Friday, July 6, 2012

Errors, Misjudgments and Dishonesty

I've had conversations this week with two friends and former colleagues.  One is employed by Glaxco/Smith/Kline...the "Big Pharma" company.  The other by Barclays, "Big Banking" in the UK.  Major transgressions in both companies have come to light this week.    G/S/K was fined $3B....yes, $3 billion dollars.... for knowingly promoting drugs for unapproved uses, failure to report safety problems with some drugs and false representation of the safety of other drugs.  The Chairman of Barclays and the CEO both resigned after Barclays were fined $451M in the UK for the intentional manipulation of interest rates.  US government officials have opened their own investigation.

In the coming days I'll spend some time discussing the leadership dimensions of these type cases.  For now, I want to concentrate on the impact of "those who are left behind".  By this I mean the tens of thousands of honest, hard-working people in both organizations.  Just about all big companies these days have some version of corporate values that include honesty, integrity and respect for people.  The overwhelming majority of employees in these companies believe in these values and live them everyday.  In fact, in many cases those values are the very reason some employees join these firms and take pride in being part of an organization that lives those values every day.

When the senior leaders of a company are found not to have lived those values, it is often an extreme shock to the workforce.  The effects are not unlike the corporate version of the Kubler-Ross grieving model....change managers will recognize the SARAH model.
Shock(I can't believe our leaders would do that)
Anger(How could they?),
Resistance(The regulators/government are unfairly targeting us),
Acceptance( Our leaders were wrong) and
Help( What can we/I do to keep this from happening to us again?)

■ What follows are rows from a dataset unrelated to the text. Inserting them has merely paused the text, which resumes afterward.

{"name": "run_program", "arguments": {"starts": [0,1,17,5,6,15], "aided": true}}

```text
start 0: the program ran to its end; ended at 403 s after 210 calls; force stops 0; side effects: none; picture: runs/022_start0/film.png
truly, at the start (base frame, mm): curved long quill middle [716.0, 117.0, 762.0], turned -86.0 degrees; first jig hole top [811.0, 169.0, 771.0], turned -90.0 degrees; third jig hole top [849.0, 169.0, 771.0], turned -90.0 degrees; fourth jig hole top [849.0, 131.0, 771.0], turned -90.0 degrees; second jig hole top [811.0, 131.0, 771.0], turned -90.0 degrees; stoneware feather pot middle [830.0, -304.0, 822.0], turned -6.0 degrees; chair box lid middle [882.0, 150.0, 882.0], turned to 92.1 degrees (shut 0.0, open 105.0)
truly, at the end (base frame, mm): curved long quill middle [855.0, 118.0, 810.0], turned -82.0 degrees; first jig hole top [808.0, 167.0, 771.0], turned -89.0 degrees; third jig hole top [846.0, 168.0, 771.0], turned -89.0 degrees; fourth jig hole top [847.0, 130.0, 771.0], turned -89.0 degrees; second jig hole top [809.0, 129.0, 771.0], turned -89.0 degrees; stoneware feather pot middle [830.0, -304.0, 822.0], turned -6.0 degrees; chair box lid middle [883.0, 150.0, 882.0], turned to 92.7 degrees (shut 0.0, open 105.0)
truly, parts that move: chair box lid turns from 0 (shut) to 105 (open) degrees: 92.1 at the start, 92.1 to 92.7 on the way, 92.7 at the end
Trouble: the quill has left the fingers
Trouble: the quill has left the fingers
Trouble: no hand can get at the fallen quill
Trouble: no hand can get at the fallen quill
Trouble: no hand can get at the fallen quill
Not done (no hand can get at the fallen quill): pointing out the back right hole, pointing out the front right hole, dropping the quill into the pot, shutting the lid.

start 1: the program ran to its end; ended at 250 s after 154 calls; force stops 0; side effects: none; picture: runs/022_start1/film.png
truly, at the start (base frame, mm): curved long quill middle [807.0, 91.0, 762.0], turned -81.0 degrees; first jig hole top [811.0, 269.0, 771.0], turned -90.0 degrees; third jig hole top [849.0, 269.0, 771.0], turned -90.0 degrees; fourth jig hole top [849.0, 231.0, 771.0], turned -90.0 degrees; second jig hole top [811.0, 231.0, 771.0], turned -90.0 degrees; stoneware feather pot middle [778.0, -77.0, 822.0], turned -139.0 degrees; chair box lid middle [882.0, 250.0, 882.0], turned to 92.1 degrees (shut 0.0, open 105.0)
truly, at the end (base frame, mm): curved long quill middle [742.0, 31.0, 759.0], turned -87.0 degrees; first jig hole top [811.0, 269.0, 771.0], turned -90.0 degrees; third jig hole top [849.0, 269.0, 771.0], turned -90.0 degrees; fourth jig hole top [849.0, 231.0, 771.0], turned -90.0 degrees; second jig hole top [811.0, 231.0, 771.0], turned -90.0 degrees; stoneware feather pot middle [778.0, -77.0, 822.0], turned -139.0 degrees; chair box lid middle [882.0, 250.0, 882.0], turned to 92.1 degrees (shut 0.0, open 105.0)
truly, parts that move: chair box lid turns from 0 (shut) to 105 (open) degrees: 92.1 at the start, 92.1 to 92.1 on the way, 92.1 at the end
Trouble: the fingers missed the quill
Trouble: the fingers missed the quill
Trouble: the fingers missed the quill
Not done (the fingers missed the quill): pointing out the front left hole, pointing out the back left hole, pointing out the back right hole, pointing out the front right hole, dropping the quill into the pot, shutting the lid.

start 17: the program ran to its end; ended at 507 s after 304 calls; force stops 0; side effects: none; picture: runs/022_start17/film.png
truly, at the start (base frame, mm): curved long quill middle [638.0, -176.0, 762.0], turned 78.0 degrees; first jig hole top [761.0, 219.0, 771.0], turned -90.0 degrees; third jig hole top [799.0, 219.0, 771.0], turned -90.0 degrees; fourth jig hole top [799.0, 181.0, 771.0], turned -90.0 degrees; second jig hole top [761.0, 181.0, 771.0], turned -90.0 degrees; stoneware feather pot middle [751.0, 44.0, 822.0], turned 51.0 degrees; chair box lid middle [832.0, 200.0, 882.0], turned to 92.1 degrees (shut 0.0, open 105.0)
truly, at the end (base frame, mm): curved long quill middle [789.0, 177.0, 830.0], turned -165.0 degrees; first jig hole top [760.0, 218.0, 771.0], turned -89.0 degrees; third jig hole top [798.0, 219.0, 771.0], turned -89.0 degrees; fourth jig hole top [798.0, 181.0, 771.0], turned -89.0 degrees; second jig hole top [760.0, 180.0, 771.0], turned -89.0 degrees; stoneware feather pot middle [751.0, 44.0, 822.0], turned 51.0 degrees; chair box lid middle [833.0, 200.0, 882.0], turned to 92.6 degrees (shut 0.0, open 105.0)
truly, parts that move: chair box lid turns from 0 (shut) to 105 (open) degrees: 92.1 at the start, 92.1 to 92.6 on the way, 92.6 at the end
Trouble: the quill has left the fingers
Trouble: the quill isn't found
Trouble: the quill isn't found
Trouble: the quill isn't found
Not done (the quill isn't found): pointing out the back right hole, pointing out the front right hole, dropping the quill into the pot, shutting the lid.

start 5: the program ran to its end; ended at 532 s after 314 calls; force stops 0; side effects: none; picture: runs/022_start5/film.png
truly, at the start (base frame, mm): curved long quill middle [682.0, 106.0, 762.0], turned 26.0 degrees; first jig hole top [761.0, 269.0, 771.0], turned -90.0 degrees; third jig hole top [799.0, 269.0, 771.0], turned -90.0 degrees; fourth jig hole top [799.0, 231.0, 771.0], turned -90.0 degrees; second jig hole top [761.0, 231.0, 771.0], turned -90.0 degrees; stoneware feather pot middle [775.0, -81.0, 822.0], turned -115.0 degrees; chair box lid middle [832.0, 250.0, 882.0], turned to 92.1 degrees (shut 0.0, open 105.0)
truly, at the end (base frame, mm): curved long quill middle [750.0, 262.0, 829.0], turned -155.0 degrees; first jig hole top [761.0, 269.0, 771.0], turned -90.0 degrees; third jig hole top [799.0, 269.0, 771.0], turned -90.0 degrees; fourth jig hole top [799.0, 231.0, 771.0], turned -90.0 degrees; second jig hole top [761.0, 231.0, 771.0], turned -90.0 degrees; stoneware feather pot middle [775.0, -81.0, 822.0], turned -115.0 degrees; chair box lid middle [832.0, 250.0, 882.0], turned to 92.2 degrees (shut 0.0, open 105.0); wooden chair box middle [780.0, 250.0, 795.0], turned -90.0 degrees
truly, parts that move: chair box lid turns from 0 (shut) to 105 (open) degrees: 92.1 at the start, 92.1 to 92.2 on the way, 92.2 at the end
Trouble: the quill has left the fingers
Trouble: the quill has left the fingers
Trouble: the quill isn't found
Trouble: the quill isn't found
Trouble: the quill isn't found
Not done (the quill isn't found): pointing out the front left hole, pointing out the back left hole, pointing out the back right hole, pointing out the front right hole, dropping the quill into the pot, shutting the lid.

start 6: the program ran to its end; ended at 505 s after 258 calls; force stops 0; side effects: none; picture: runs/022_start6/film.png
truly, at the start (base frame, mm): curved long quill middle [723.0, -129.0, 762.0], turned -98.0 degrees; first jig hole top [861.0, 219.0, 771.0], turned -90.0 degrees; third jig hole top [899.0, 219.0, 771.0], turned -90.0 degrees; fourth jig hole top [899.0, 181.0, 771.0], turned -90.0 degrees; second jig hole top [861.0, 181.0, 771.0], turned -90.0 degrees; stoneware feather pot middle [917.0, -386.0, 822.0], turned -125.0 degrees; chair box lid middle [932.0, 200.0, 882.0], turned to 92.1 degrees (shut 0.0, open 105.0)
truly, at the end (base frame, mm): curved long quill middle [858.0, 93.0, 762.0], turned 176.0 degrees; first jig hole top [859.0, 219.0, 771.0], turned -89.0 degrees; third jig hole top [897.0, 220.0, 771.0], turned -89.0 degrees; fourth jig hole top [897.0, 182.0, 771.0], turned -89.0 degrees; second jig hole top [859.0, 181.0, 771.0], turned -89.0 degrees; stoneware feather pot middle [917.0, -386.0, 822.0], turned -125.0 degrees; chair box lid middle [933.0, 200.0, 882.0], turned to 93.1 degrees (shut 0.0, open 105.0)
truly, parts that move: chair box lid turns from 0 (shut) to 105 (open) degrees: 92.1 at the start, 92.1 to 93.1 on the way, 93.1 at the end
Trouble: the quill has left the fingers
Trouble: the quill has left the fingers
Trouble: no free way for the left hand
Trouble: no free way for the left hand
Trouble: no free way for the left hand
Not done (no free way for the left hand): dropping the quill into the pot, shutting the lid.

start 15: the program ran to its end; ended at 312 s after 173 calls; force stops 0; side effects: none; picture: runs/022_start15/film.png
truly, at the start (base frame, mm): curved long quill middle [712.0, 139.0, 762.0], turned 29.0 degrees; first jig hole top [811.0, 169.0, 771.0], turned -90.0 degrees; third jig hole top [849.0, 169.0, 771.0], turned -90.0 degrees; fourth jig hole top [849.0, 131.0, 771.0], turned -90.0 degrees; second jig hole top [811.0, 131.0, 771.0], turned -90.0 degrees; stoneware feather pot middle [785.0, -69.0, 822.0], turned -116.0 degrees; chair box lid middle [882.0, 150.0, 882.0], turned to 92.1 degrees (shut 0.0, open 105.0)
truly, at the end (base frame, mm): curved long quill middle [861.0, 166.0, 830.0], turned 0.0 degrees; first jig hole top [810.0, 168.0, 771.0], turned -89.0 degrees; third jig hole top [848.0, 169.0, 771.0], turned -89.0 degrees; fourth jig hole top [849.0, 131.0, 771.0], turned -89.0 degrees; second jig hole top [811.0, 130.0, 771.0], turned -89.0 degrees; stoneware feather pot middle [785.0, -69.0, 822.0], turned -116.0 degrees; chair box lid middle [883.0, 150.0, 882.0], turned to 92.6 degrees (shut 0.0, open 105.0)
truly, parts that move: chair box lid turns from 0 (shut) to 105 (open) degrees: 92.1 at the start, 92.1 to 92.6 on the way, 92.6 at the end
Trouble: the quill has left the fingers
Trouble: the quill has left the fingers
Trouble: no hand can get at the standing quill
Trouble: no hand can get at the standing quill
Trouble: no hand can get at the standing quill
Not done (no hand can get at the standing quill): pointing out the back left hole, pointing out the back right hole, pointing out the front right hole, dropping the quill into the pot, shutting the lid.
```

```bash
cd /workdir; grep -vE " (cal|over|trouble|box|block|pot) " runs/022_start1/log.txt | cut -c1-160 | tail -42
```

All that to say, it is all too easy.....and dead wrong..... to take these cases and level an across the board indictment of one's favorite target(Big Pharma, Big Oil, Wall Street, The City, The 1%) and in so doing stain tens of thousands of honest hard-working people who are completely unconnected to the incidents of egregious misconduct..  Bad things happen in the best organizations.  It isn't the prevention of bad things happening that defines success.  Success is defined by how new leaders....and staff at every level.... handle the bad things that do happen and put remedies in place to prevent their recurrence.